Ihre neue LP verbindet die unterschiedlichen musikalischen Elemente, die sich die Black Lips in ihren zwei Jahrzehnten Jahren erfolgreich angeeignet haben. Musikalisch hält sich die Band seit ihren Anfängen eigentlich im Garage-Rock auf, ließ sich jedoch immer wieder von anderen Genres inspirieren und verfeinerte ihren Stil mit kommerziellen Details, ohne selbst an Charakter zu verlieren. Der anstehende Release ist also wie eine Art Sammelsurium der musikalischen Band-Historie: Dort trifft Garage-Rock auf New-Wave-Pop, und rauer Country verschmilzt mit euphorischem Western-Soundtrack.

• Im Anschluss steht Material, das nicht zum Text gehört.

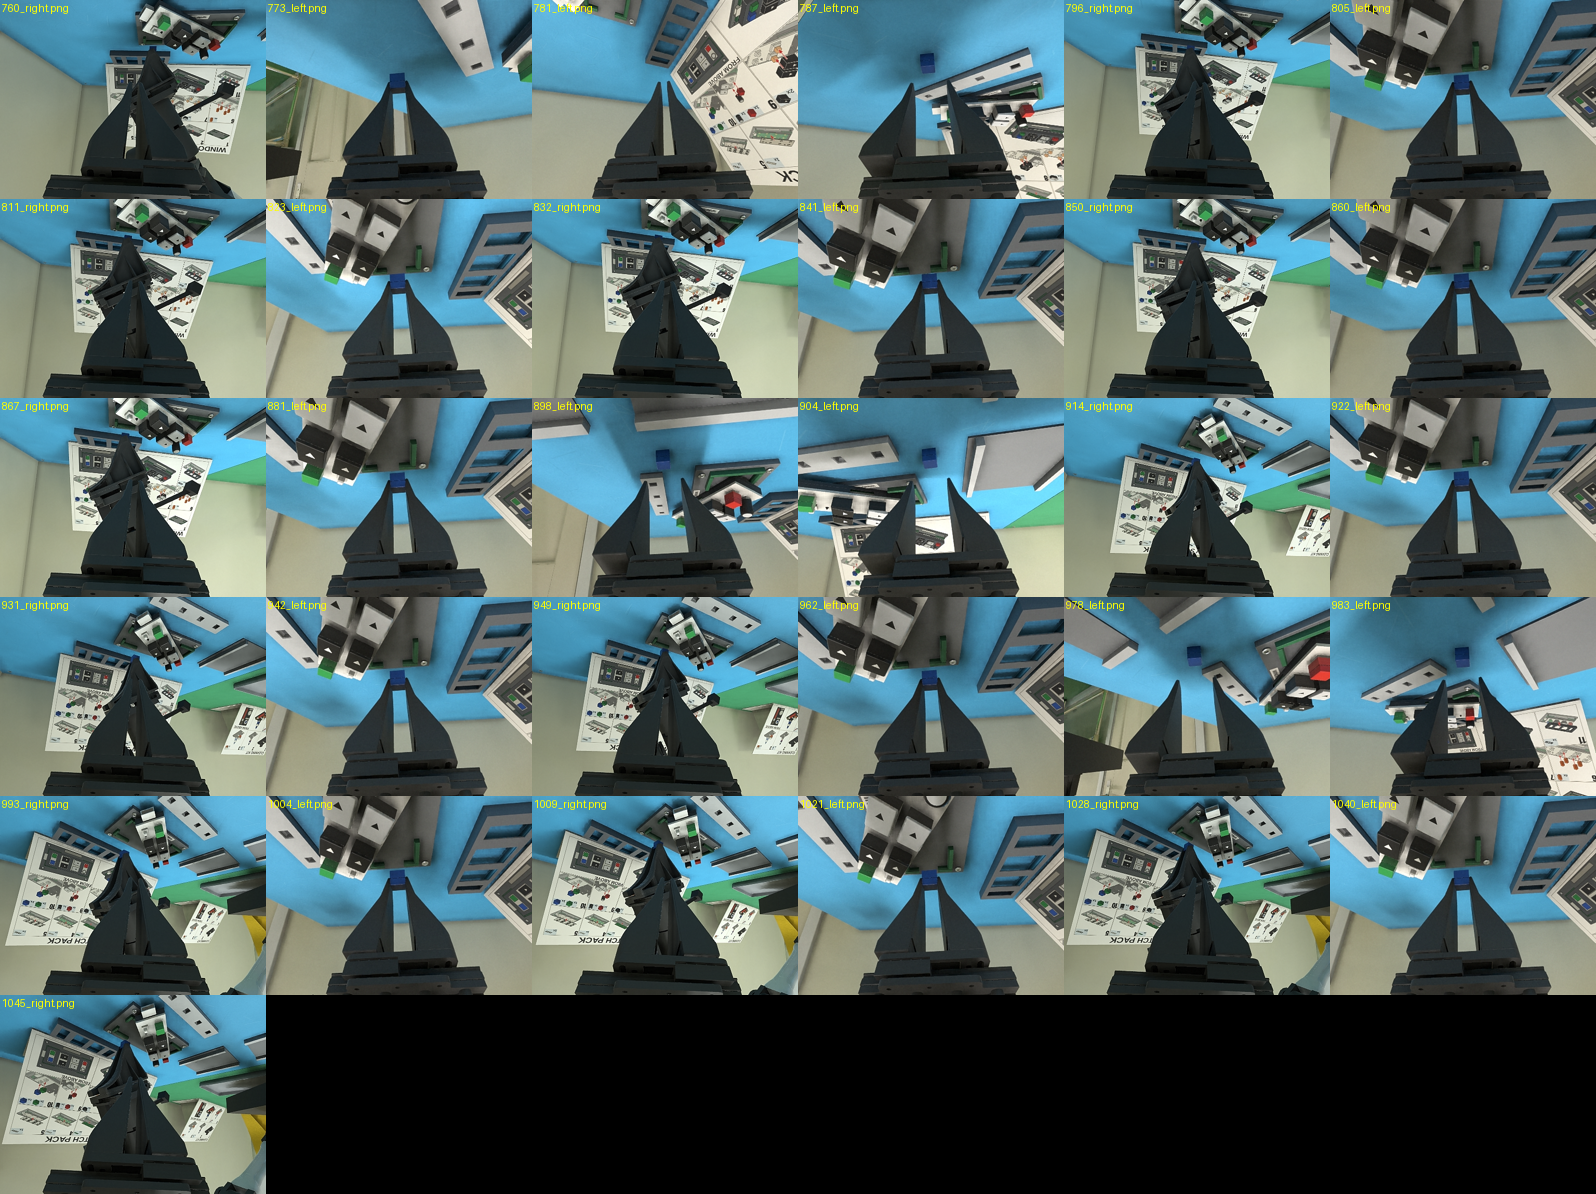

Mit SEASON OF THE PEACH schafften die Black Lips ein Werk, das sowohl den wilden Geist ihrer frühen Jahre als auch den ausgereiften Sound ihrer aktuellen Besetzung einfängt. Und das konnte man auch live erleben: Beim ausverkauften SON Estrella Galicia Festival am 9. September heizte die Rockband das Publikum ganz schön auf. Gemeinsam mit der Berlin-based Band Jaguar No Me und dem katalanischen Trio Diamante Negro feierte das Mikrofestival einen erfolgreichen Eventabend.

SON Estrella Galicia Festival: Weitere Termine

Am 27. November geht es im Kreuzberger Gretchen mit den Sängerin Σtella in die nächste Indoor-Festivalrunde. Über diesen Link gibt es noch Tickets für die Show. Ein vierter Termin ist ebenfalls klar: Am 13. Dezember spielen die Lambrini Girls im Bi Nuu. Weitere Support-Artists werden noch bekannt gegeben.